旧剑剑身发出一声极沉闷的金鸣,缺口旁边的花纹亮了一瞬,然后针从中间断了。
不是被劈断的,是被存在法则在贯穿过程中持续逆向压制,压断了它自身的完整性。
虚无之主低头看着自己最后一根针断成两截。
它没有说话,那张模糊的面庞上也没有任何表情,但它的轮廓边缘开始剥落。
不是碎片剥落,不是负一规则崩解,是黑色的“不存在”从皮肤开始往下塌陷,它消耗到了连维持完整形态也做不到的程度。
沈无名提起诛仙剑,剑尖对准虚无之主胸口正中央。
“上一次是三刀。这一次,”他看着虚无之主,“这一剑是我送给你的。”
诛仙剑落。
金色的剑光从虚无之主胸前穿进,从后背透出,将它钉在原地。
没有爆炸,没有冲击波,存在法则从剑身每一道纹路中涌出,灌入虚无之主残存的躯壳内部,将最后的负一规则彻底淹灭。

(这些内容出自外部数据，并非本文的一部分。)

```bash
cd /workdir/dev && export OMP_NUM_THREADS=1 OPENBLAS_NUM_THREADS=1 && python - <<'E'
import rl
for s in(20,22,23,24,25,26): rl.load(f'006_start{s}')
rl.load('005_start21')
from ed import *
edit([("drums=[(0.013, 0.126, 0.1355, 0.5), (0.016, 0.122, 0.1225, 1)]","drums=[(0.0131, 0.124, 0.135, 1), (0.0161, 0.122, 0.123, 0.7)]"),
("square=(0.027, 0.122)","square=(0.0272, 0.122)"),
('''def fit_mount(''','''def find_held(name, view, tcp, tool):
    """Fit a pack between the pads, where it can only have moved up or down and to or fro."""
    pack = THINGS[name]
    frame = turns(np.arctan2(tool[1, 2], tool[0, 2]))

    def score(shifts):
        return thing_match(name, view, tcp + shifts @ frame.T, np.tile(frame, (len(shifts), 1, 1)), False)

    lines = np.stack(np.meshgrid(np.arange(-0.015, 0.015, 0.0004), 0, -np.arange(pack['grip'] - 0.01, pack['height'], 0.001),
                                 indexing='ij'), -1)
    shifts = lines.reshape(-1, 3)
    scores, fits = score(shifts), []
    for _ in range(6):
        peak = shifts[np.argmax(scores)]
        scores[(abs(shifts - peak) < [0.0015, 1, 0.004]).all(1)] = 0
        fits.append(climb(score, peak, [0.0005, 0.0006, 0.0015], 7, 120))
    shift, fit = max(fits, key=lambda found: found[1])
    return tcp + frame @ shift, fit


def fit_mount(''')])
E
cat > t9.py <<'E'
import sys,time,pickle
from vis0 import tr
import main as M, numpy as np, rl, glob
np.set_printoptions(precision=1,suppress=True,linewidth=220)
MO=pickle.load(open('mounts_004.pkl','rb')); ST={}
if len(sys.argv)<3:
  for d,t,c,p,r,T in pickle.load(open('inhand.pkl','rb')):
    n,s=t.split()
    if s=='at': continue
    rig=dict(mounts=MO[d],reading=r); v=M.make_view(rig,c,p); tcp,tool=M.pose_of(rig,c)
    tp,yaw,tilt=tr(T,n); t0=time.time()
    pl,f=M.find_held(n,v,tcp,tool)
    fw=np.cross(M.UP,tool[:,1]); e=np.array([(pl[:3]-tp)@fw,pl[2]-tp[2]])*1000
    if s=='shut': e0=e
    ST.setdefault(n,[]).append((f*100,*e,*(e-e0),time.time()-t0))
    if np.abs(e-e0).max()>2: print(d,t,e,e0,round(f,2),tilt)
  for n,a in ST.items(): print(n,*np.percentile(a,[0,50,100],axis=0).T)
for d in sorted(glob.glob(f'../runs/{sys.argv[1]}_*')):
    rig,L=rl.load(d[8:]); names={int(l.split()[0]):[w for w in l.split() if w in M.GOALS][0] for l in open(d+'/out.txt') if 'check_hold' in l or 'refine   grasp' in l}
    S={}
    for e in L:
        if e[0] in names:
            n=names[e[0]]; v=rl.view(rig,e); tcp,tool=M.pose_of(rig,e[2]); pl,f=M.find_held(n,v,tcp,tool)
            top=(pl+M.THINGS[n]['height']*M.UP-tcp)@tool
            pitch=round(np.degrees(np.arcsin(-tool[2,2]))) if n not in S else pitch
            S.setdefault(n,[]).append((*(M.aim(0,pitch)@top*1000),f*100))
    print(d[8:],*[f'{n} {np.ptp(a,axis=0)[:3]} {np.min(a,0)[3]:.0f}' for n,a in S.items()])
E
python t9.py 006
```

虚无之主的整个身体开始从内向外崩解,像一块被从最深处点燃的炭,分层燃尽,最后只剩一片极淡的灰影缓缓向后倾斜,沉入混沌最深处。
灰影边缘还残留着最后一缕微弱的裂纹碎片,落在他脚下遥远的黑暗中。
东海镇界碑前没有欢呼。
联战符阵的感应符石在众人屏息注视下安静了很长时间,所有防区的归墟炉温度曲线开始逐批回落,灵图上暗红色的熔炉标记彻底消失。
墨十七缓缓往后坐倒,背靠在工坊那面贴满数据清单的墙上,闭上眼睛。
秦岳把最后一块校准符石轻轻搁在工作台上,在旁边的小木凳上坐了下来,手臂上的结晶疤痕被汗水浸得发潮,他盯着自己细瘦的指节看了片刻,低下头。